I was so inspired by the hardcover edition that I wanted to enjoy "The Go-Giver" as an audiobook as well. But the two authors apparently decided that their success with the book qualified them to forego a professional narrator and just read it aloud themselves. What could possibly have accounted for this choice? Vanity? Hubris? Whatever it was, it was a bad decision.
No, they are not utterly awful, they are just ... amateurish. We Audible customers have very high standards from the professionals that perform our beloved audiobooks. This performance just doesn't measure up. I vote for a do-over with Frederick Davidson or Michael Pritchard.
As for the content ... This is the kind of book that changes lives. No kidding. As it did with Joe in the story, it has caused me to see my already successful career in an entirely new light. I have reaped some major benefits aleady.

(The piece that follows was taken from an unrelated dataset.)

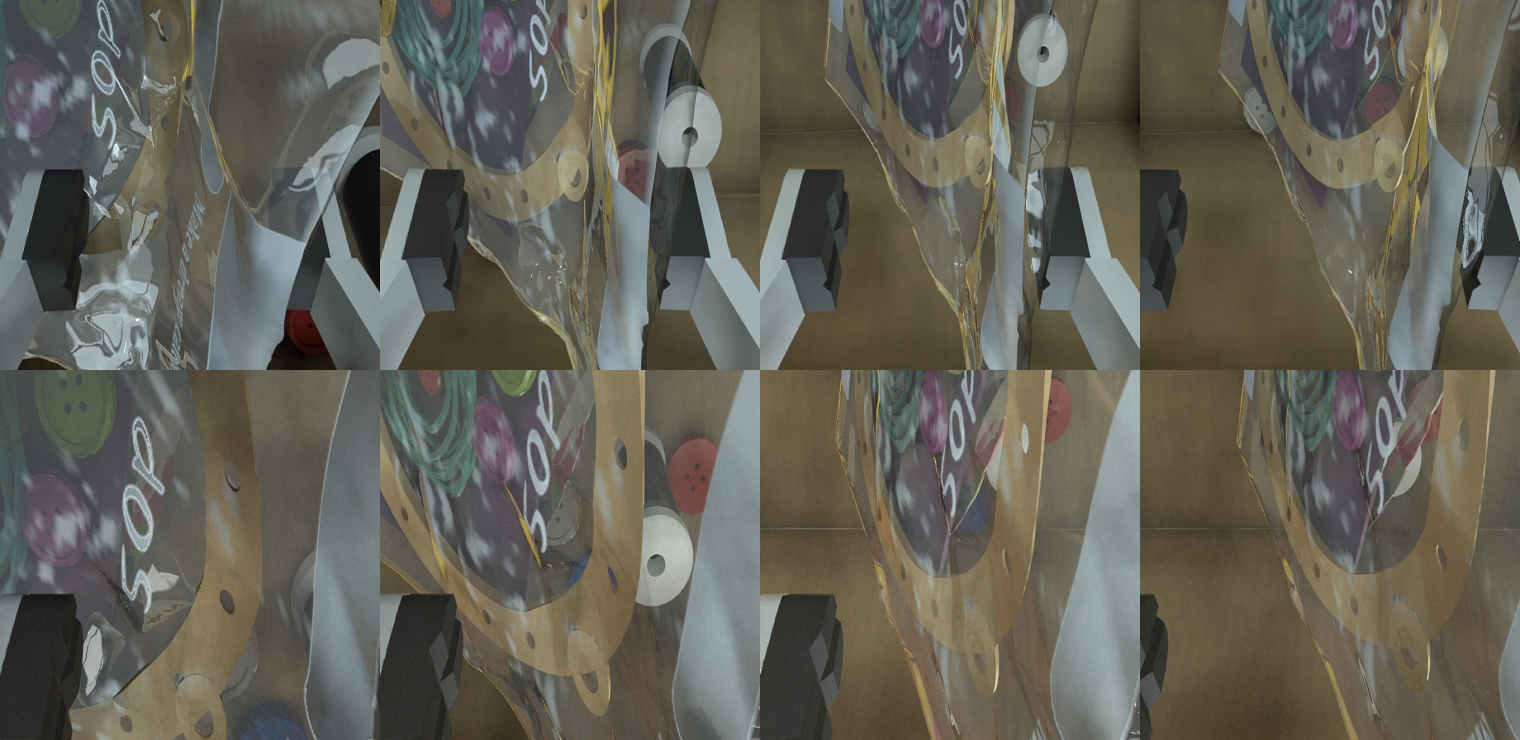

If you can tolerate the narrators, by all means go ahead with this recording. But you can read the hardcover in an evening, and you might enjoy it more, as I did.
"WARNING - POOR SOUND QUALITY"
Having listened with delight to David Case read "Flashman and the Tiger", I downloaded this expecting to enjoy the incomparable Lord Peter. To my dismay, the sound quality on format 3 was unlistenable, as muffled as if the microphone had been at the bottom of a filled laundry hamper. No, it's not my equipment - "The Wisdom of Crowds," downloaded at the same time, and is crystal clear. This is simply a bad re-recording of the cassette Books on Tape production. Audible: Step up your quality control!